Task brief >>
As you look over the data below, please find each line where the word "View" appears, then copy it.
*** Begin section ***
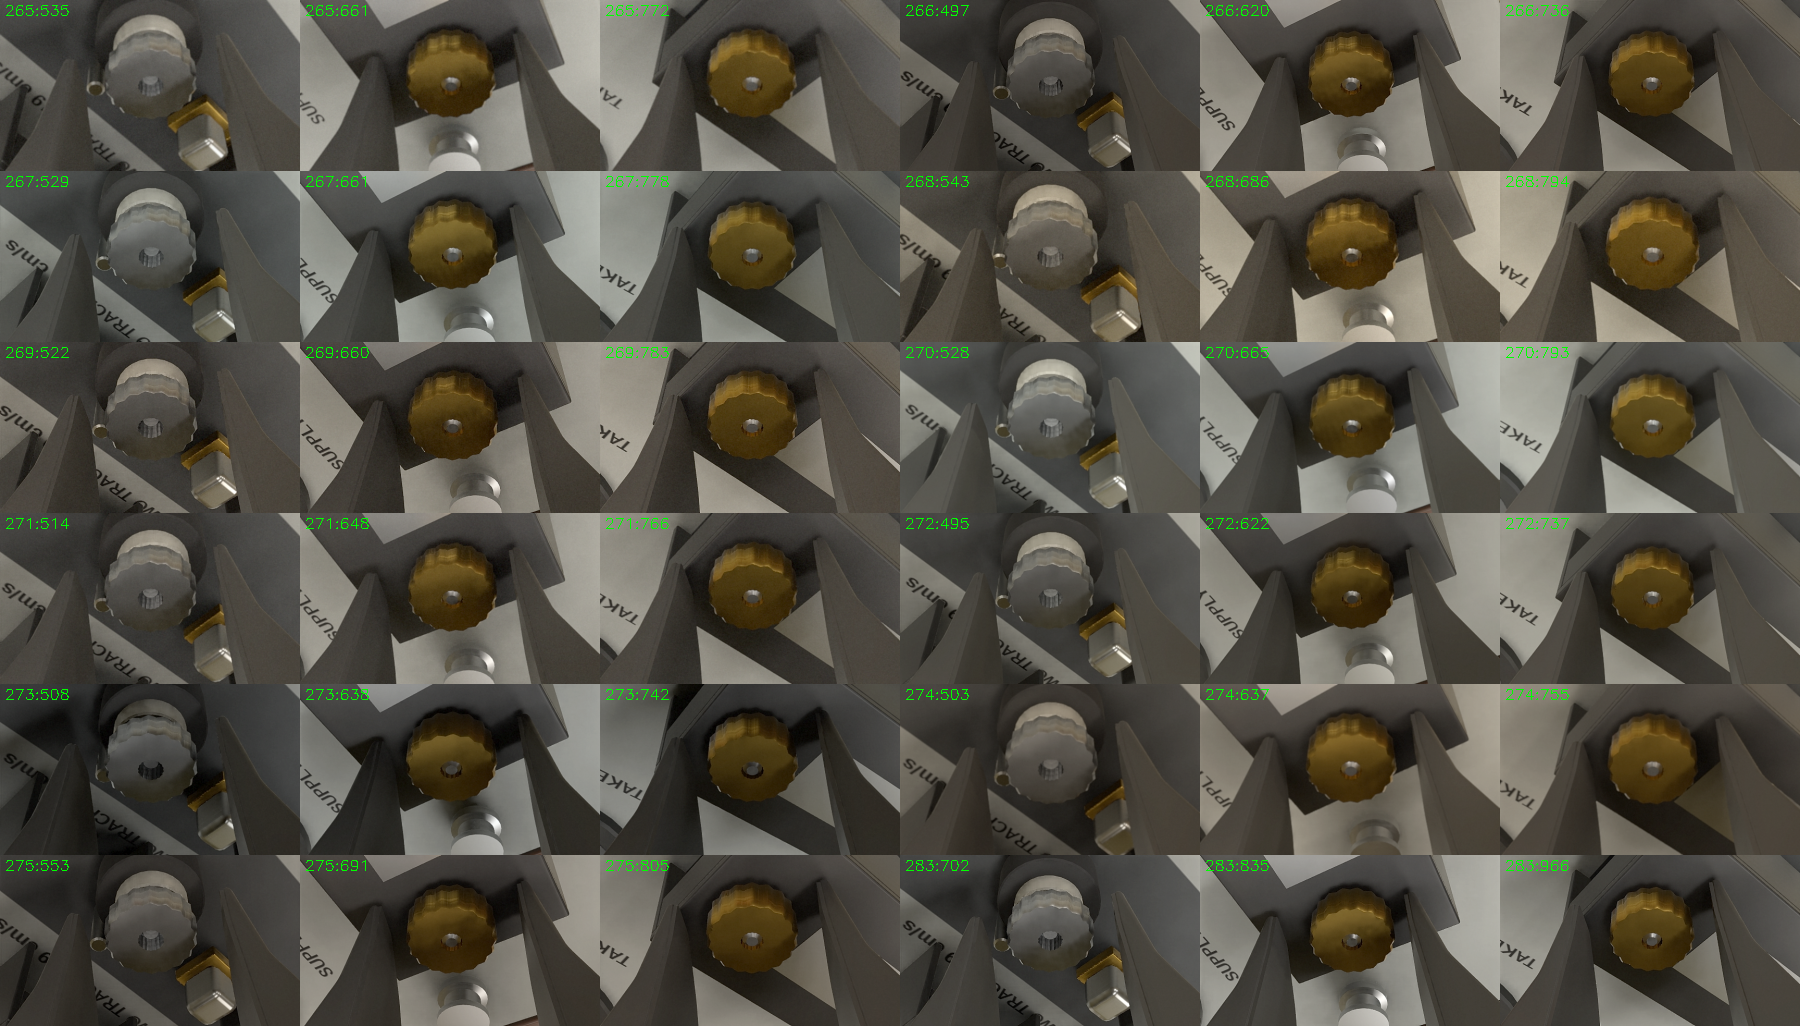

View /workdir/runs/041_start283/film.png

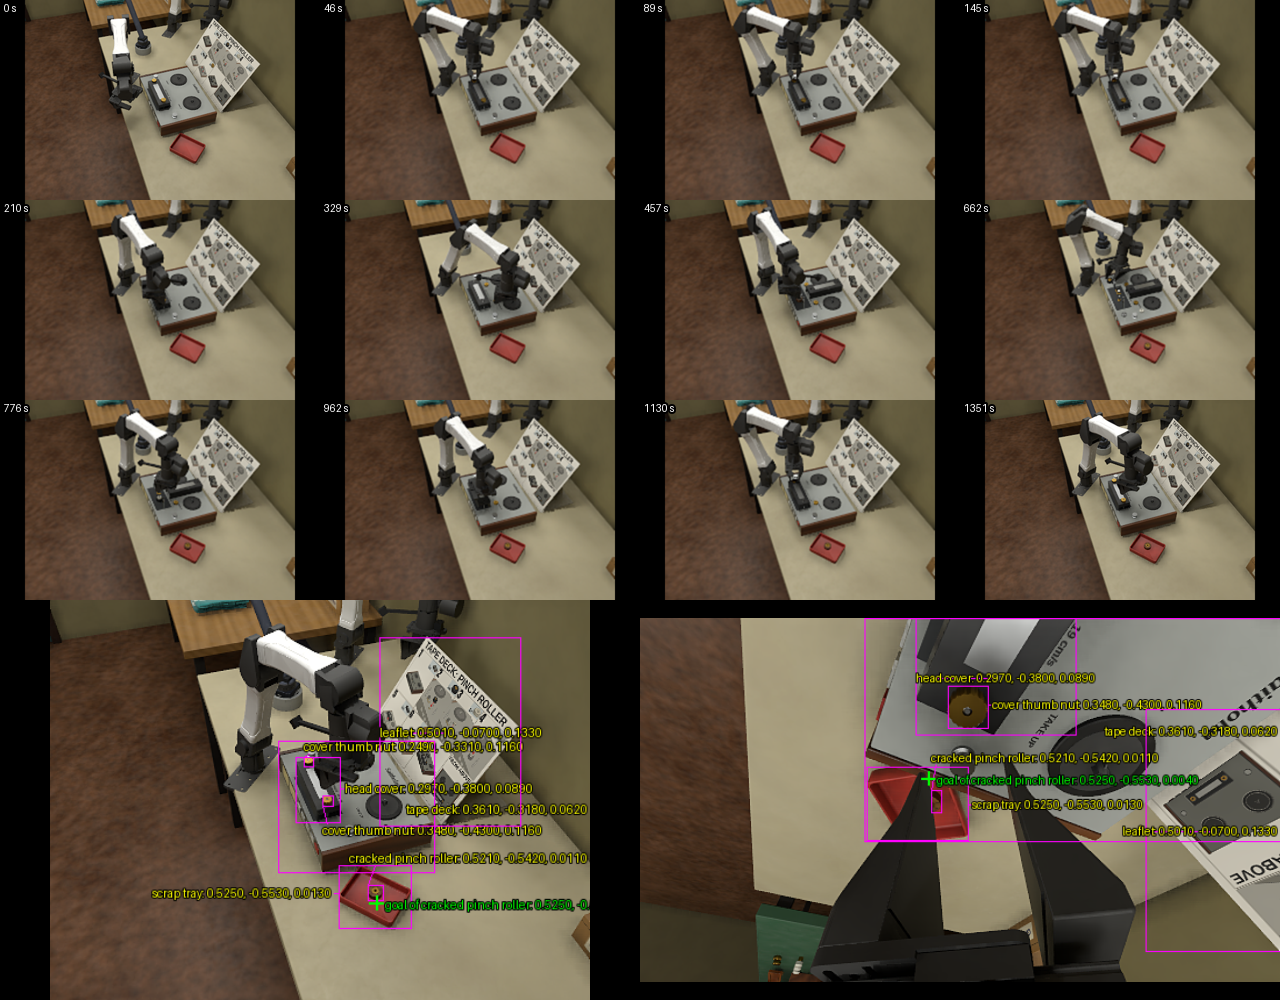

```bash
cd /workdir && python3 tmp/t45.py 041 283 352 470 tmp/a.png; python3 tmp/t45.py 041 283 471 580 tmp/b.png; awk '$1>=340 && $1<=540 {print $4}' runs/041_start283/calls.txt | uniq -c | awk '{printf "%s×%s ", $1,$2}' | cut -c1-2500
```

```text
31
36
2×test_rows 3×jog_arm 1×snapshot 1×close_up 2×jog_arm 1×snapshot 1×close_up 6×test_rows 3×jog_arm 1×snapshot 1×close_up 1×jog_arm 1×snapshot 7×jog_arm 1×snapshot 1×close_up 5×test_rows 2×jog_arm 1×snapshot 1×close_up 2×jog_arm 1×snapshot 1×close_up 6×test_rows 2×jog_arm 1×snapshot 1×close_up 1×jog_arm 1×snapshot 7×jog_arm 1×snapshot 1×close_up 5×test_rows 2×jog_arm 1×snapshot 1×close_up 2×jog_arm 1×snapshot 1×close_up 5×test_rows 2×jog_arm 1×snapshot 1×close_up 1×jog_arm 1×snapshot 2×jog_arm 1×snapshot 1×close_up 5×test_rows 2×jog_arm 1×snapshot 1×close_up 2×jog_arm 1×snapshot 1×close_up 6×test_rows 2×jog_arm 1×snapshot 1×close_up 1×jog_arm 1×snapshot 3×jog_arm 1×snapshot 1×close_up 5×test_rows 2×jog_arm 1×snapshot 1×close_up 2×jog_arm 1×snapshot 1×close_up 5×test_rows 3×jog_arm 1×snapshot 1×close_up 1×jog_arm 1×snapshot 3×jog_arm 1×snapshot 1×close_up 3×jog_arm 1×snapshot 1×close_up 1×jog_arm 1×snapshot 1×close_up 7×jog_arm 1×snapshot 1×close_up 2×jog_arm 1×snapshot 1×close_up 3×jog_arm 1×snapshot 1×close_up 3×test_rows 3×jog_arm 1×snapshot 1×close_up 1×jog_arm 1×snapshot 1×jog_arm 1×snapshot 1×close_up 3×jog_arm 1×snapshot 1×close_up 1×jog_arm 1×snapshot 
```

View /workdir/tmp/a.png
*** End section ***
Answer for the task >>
View /workdir/runs/041_start283/film.png
View /workdir/tmp/a.png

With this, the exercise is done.